Renovando pressão sobre a União Europeia, o governo do Reino Unido anunciou nesta terça-feira, 17, um plano unilateral de novas medidas sobre o comércio pós-Brexit. O projeto, que só será apresentado formalmente nas próximas semanas, na prática descarta partes do “Protocolo da Irlanda do Norte”, um acordo comercial assinado com o bloco há menos de dois anos e que o governo britânico diz ser “impraticável”.
Segundo o Reino Unido, a decisão de mudar o tratado juridicamente vinculativo, o que seria uma possível violação do direito internacional, funcionaria como um seguro caso não consiga chegar a um acordo com o bloco para encerrar uma extensa disputa sobre regras comerciais após a saída da UE.
Segundo a secretária de Relações Exteriores do Reino Unido, Liz Truss, a medida planejada facilitaria o movimento de mercadorias, aplicaria o regime tributário do Reino Unido na Irlanda do Norte e daria a Londres mais voz sobre as leis que regem a província. Ela afirmou ainda que a proposta não violaria a lei internacional, e que o Reino Unido não queria desfazer o protocolo, apenas para cumprir seus “objetivos”.
“Nossa preferência continua sendo uma solução negociada com a União Europeia e, paralelamente à introdução da legislação, continuamos abertos a novas negociações”, disse Truss ao parlamento sob vaias da oposição.
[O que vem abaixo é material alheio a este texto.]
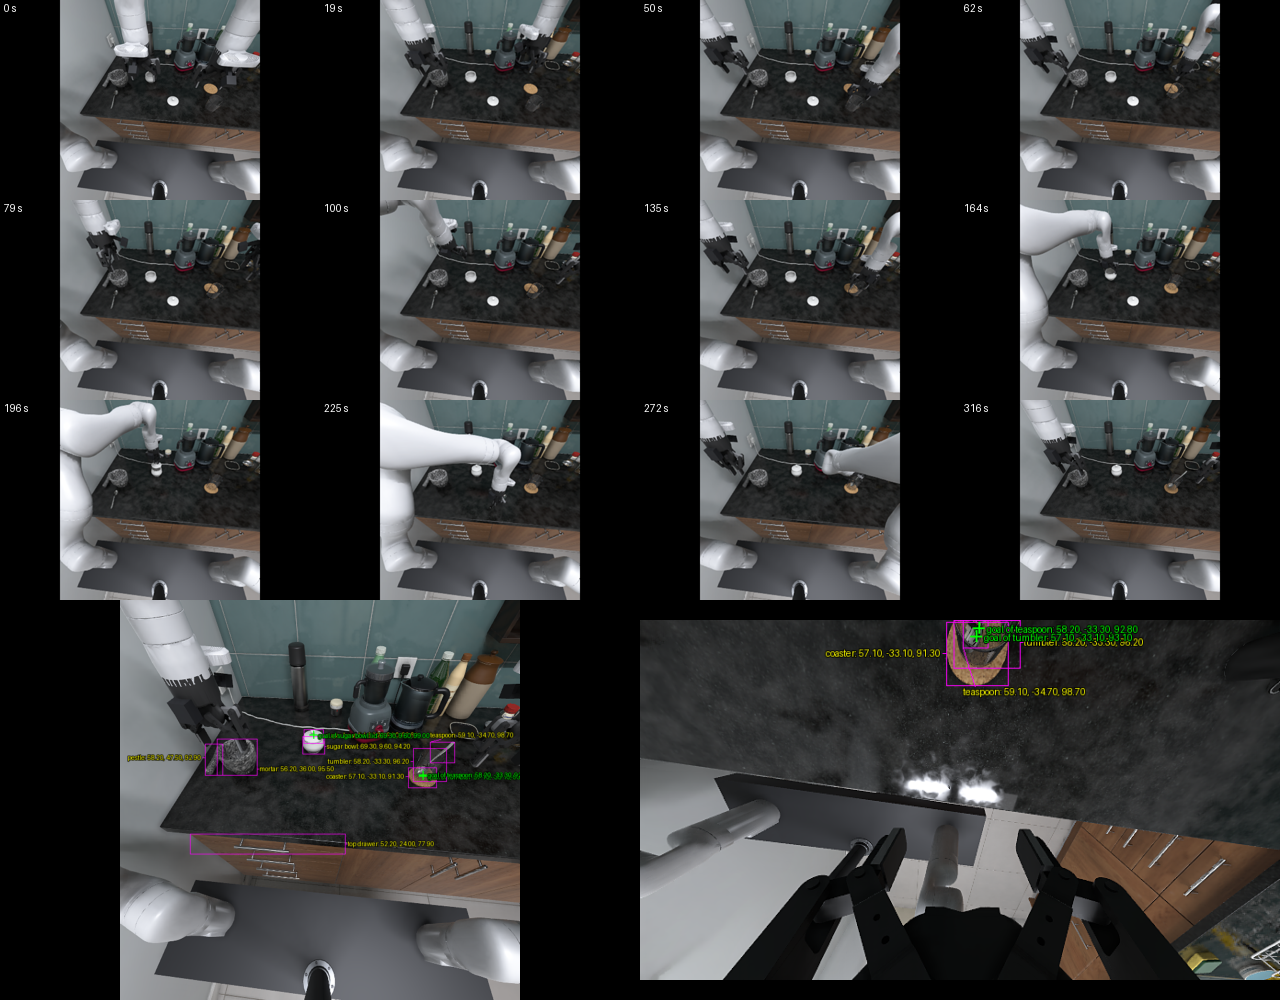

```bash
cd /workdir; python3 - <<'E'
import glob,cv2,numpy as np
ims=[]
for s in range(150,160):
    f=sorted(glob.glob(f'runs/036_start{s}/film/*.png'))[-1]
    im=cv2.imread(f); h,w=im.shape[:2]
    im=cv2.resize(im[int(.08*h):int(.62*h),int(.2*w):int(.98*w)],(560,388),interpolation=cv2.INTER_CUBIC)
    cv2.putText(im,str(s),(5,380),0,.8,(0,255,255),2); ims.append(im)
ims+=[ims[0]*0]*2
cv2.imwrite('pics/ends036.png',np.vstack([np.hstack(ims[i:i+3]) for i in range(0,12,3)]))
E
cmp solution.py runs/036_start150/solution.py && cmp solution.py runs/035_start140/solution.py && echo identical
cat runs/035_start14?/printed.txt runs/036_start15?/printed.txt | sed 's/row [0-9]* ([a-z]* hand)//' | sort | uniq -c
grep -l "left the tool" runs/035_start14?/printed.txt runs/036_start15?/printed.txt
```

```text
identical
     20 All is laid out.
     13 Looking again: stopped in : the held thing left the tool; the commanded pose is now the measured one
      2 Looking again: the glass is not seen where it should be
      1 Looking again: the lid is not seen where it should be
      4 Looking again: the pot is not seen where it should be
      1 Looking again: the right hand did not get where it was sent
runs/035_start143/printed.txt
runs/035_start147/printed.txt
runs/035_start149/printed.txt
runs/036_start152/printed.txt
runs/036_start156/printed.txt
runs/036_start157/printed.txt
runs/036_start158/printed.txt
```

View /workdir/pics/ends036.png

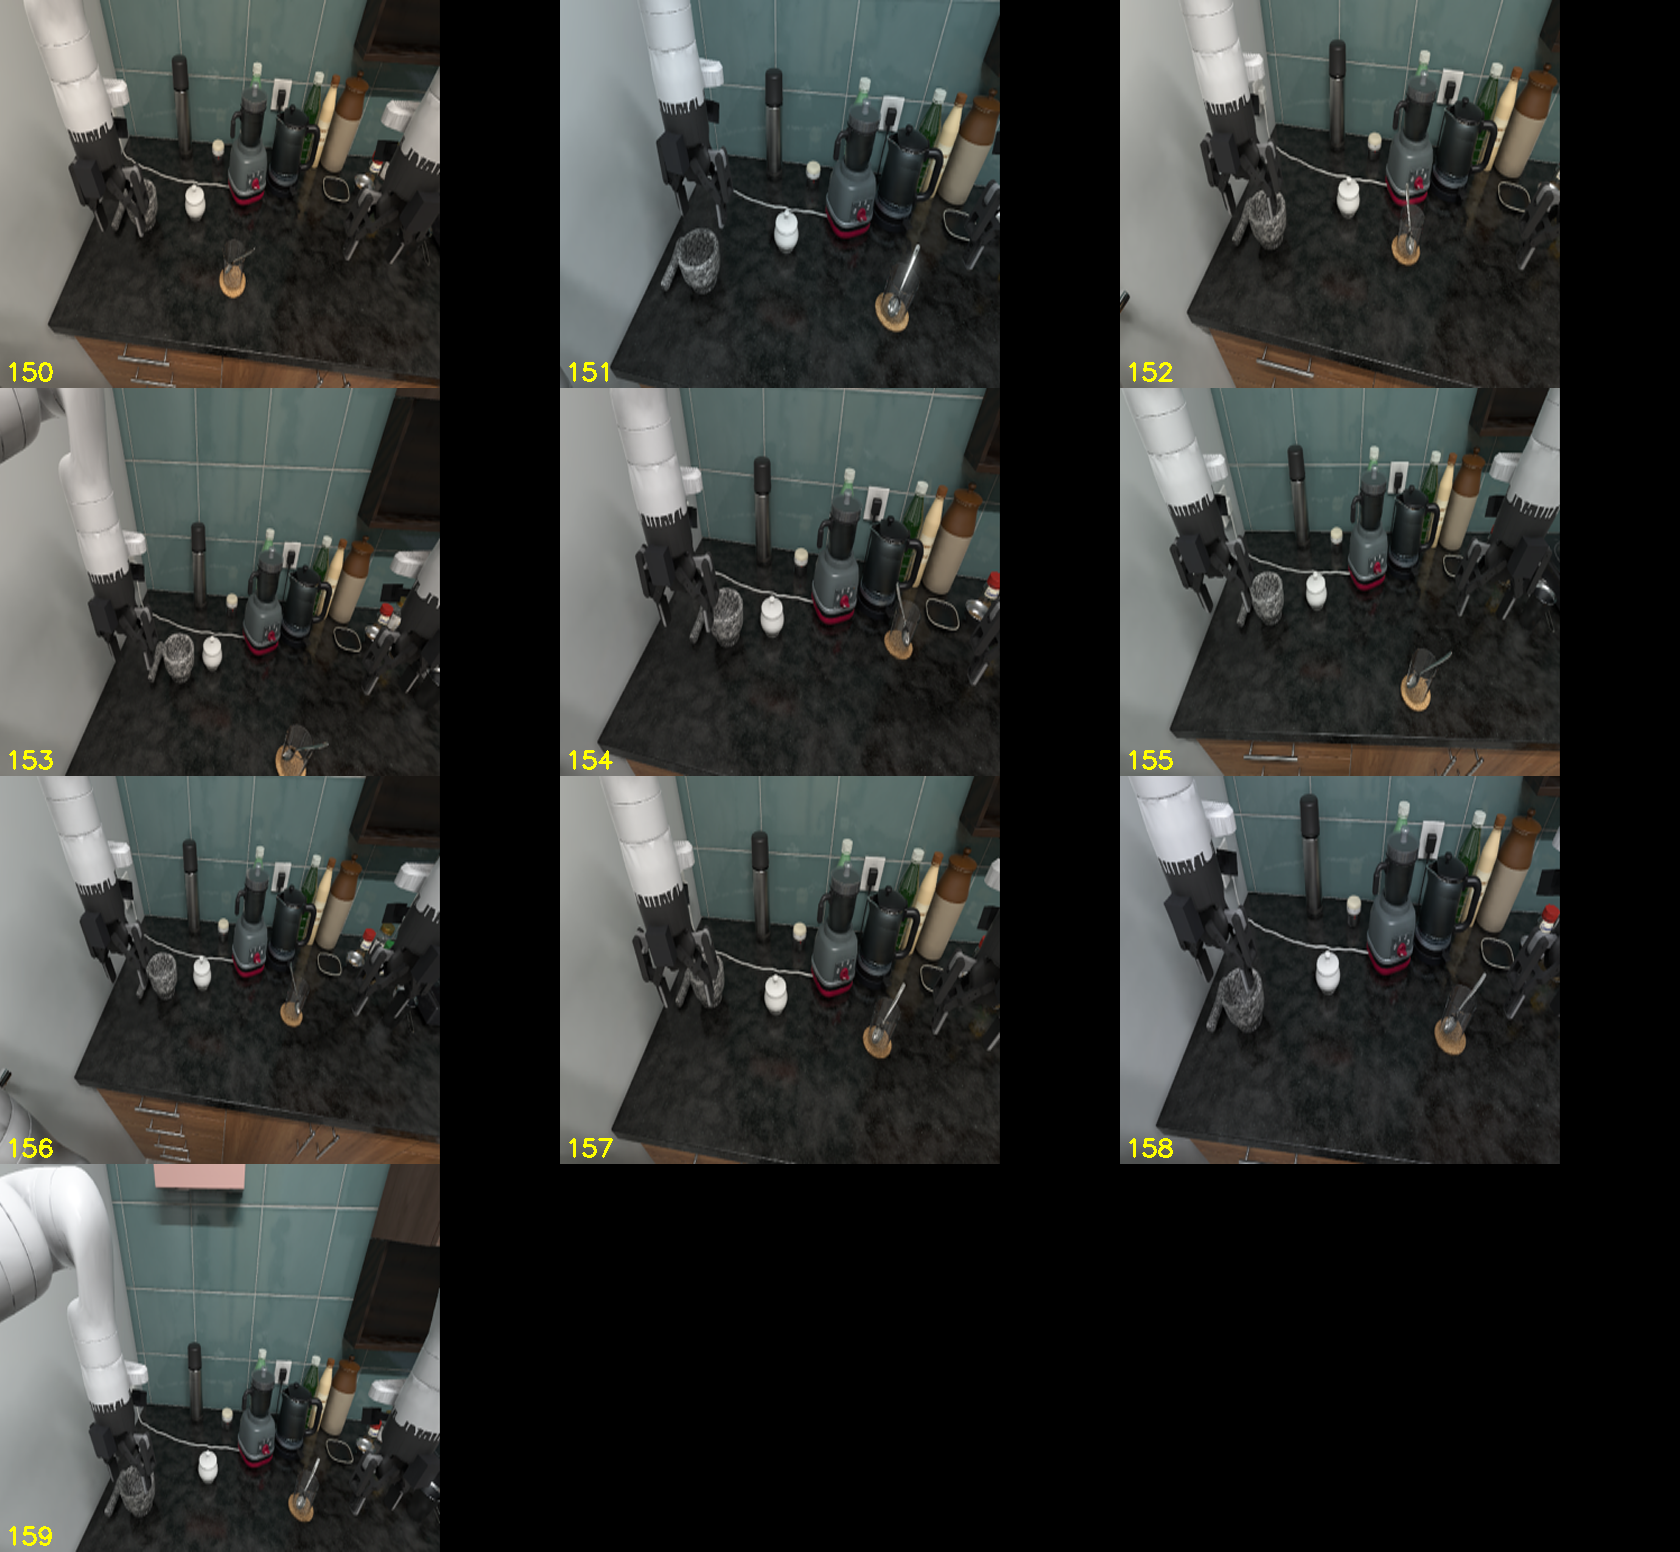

Na segunda-feira, o primeiro-ministro britânico, Boris Johnson, chegou a ressaltar a necessidade de uma opção de “seguro” para poder anular unilateralmente algumas regras comerciais pós-Brexit porque o protocolo, como está, ameaçava uma paz duramente conquistada pelos britânicos.
A União Europeia disse que “precisará responder com todas as medidas à sua disposição” se o Reino Unido avançar com mudanças unilaterais.
“O Protocolo [da Irlanda do Norte] é um acordo internacional assinado pela UE e pelo Reino Unido. Ações unilaterais que contrariem um acordo internacional não são aceitáveis”, disse o vice-presidente da Comissão Europeia, Maros Sefcovic.
Em 2019, o primeiro-ministro do Reino Unido, Boris Johnson, concordou com o Protocolo da Irlanda do Norte. A decisão foi tomada à medida que o Acordo da Sexta-Feira Santa, que encerrou décadas de conflito entre norte-irlandeses favoráveis à permanência no Reino Unido e os que desejavam unificação com a Irlanda em 1998, impede a criação de fronteiras físicas entre os países. Como solução, as partes se comprometeram em manter a Irlanda do Norte dentro do mercado comum europeu e a fiscalização passaria a ser feita na fronteira marítima entre a ilha irlandesa e a Grã-Bretanha, que inclui Inglaterra, Escócia e País de Gales.
Em outubro, em meio às tensões com o governo britânico, a UE anunciou um plano para reduzir em 80% os controles alfandegários e sanitários de produtos de origem animal e vegetal que entram na Irlanda do Norte. A oferta foi parte de um pacote em várias frentes para tentar solucionar problemas nos arranjos comerciais pós-Brexit que, segundo Londres, estão reacendendo tensões e afetando a paz e a estabilidade regional.
No âmbito dos alimentos, por exemplo, inspeções congestionaram portos e deixaram prateleiras vazias, fazendo com que a UE suspendesse duas vezes a implementação dessa parte do acordo desde dezembro de 2020. Para diminuir congestionamentos e filas, caminhões que transportam essas mercadorias teriam acesso a vias expressas e veículos que transportam tipos diferentes de alimentos não precisariam de um certificado para cada, necessitando de apenas um para o conjunto.
A medida é semelhante à proposta para medicamentos, na qual laboratórios sediados no Reino Unido poderão continuar fornecendo produtos para a Irlanda do Norte, desde que estejam devidamente rotulados para evitar que cheguem ao mercado europeu.